There are two things we need to recognise. One is that everyone’s cultural identity is complicated, influenced by a variety of factors; the other is that getting on with other people entails skills at establishing communication in situations where there may not be a completely shared set of unspoken conventions about how to communicate.

The development of that kind of skill and appreciation of how difficult it is (rather than acquisition of a whole series of ‘facts’ about particular communities) provides the real starting point for dealing with what appears to be evidence that a child is prejudiced. Being ready to admit we can find it difficult ourselves, we should be better placed to appreciate the difficulties they are encountering when they encounter the unfamiliar.

Children under eight are developing their ability to understand that people see things from different perspectives. If children are told that a child about to join the nursery cannot walk very well because of an illness, they will probably accept that (and the child when she arrives) quite calmly. If no one explains this, they are likely to find the ways in which this child is different disturbing and deal with that disturbance by distancing or other hurtful behaviour.

So when a child says something that appears to be evidence of prejudice, we shouldn’t jump to the conclusion that they’ve been fed prejudiced views by someone. That may have happened, of course, but it’s equally likely that they are just trying to make sense of something unfamiliar and coming to wrong conclusions. If the apparent evidence of prejudice lies in something they say rather than in an action hurtful to another child, then it should be treated with respect as an attempt to learn and corrected as gently as a mistake in some other sphere would be. If the action has hurt someone else, the harm caused by the action has to be taken up as an issue (and reassurance given to the child that has been hurt), but only in the way that other kinds of hurtful behaviour would be, not on the assumption that the child has been in some way infected by racist ideology.

Above all, any incident where there is apparent evidence of prejudice should be used as the basis for re-examining the way the setting helps children to understand differences and how far our own difficulties with this issue have impeded progress. The immediate incident has to be tackled. Reflection on what it implies about our behaviour is just as important.

Self-assessment

This exercise, taken from Peter Baldock’s recent book on cultural diversity, is intended to help practitioners reflect on their own attitudes…

Soon after the former MP Jack Straw had made a public statement about feeling uncomfortable when Muslim women came to his constituency surgery wearing headscarfs, especially in the form in which most of the face is covered, I overheard a conversation in Sheffield city centre. Two young white men were inviting passers-by to sign a petition against what Straw had said. A young white woman politely refused to sign it, explaining that she regarded the headscarf as a sign and instrument of male domination. I know Muslim women who would have regarded her relatively skimpy dress as a sign and instrument of her own sexual availability and, therefore, domination by men.

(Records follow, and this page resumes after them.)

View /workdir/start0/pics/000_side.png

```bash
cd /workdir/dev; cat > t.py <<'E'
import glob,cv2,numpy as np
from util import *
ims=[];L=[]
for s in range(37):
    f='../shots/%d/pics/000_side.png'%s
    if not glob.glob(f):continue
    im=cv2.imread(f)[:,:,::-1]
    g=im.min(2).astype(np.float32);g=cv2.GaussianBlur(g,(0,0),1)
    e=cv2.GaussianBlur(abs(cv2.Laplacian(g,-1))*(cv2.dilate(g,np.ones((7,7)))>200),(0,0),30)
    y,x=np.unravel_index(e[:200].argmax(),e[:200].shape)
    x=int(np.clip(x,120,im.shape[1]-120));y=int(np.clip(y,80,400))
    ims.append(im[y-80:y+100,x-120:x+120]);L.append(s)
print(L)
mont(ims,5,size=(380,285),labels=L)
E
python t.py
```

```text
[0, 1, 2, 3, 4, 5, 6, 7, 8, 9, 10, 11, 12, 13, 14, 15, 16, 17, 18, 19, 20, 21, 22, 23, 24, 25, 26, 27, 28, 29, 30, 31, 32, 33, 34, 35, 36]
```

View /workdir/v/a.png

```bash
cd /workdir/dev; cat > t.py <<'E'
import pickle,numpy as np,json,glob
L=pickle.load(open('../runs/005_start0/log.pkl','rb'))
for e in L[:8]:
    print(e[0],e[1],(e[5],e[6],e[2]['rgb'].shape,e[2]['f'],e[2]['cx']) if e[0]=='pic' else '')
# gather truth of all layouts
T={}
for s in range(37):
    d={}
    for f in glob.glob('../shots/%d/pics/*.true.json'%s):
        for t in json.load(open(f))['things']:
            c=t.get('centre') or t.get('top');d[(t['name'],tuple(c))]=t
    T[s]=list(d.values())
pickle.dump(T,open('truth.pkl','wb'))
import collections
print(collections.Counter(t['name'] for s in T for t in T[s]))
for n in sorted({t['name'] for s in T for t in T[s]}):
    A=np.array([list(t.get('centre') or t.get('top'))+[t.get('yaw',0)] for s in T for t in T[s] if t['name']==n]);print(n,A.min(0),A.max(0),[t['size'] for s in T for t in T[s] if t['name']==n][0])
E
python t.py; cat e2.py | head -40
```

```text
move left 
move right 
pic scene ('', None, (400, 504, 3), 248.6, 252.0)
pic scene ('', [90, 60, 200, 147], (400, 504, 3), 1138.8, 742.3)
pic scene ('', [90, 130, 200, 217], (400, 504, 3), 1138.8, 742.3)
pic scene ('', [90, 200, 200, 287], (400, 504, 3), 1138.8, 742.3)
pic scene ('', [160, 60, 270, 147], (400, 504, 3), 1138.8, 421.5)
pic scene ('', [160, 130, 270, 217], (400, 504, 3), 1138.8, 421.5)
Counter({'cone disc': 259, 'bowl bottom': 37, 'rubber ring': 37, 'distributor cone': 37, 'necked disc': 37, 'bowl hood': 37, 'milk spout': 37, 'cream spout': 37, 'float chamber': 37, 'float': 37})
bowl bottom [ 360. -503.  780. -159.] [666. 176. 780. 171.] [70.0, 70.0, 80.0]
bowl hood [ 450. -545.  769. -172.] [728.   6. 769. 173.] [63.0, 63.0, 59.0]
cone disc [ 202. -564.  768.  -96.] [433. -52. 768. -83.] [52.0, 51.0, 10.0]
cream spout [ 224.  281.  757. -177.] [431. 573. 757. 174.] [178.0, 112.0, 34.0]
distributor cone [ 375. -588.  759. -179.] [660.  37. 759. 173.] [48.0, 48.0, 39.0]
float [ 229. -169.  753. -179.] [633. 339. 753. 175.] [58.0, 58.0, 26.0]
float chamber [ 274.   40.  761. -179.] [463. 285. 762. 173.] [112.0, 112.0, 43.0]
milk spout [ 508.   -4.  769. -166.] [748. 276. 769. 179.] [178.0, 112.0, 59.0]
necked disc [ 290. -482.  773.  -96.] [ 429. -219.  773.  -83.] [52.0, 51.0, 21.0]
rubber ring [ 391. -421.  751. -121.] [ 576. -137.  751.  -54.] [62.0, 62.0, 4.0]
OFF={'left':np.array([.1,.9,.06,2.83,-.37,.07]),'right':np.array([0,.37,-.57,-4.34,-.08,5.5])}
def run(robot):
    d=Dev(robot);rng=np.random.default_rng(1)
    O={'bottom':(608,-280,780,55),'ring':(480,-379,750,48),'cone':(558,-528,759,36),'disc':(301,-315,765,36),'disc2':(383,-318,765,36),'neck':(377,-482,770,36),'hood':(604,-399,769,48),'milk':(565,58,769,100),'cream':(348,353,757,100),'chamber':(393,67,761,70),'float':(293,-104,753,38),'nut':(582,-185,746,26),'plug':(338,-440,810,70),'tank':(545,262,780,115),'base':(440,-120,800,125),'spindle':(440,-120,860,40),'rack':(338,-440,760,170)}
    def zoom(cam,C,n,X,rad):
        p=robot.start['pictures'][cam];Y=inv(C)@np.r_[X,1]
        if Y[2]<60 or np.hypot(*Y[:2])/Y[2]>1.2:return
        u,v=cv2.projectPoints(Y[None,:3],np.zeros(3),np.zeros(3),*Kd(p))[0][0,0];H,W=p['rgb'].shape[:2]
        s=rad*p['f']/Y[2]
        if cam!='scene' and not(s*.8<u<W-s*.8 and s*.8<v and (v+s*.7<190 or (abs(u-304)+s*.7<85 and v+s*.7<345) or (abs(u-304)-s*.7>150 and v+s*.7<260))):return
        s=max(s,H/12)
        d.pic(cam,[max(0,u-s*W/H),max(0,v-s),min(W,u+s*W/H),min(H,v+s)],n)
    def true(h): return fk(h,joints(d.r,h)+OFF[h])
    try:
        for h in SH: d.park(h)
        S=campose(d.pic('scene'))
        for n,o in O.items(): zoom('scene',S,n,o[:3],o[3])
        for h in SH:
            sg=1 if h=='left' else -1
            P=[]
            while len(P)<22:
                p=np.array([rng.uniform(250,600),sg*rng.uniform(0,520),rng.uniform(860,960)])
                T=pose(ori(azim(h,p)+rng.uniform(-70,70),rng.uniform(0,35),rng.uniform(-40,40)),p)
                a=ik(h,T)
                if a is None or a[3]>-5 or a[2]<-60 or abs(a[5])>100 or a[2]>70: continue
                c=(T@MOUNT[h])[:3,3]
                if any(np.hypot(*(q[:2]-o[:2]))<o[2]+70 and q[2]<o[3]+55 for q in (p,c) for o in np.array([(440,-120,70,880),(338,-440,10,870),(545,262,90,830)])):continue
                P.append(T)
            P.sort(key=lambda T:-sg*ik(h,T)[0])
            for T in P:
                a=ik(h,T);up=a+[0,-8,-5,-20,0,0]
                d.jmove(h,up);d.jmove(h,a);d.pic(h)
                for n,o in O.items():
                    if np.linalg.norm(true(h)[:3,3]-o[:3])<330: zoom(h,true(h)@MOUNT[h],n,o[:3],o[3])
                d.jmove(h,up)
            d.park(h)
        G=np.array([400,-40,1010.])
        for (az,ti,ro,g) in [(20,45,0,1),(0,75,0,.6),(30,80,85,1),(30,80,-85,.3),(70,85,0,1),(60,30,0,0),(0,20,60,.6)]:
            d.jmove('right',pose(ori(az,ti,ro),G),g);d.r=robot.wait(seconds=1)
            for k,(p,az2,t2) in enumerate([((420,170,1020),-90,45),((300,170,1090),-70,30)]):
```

Would you agree with either of these points of view (or neither)?

● What difference does it makes to your understanding of the issue that you are a man or a woman?

● If you wear a hijab yourself or have done in the past, what meaning does it have for you? If you do not, what meanings do you think it could have for women who wear it?

● How much does the clothing other people wear determine the ways you respond to them?

● Are there circumstances in which you would consider drastic alterations to your normal form of clothing to facilitate communication with others? Have you ever done this in practice? How did it feel?

This article briefly explores some of the themes in Peter Baldock’s book Understanding Cultural Diversity in the Early Years, which considers current debates around the alleged failure of multiculturalism, and encourages practitioners to utilise their own cultural backgrounds and experiences as a way of developing their teaching.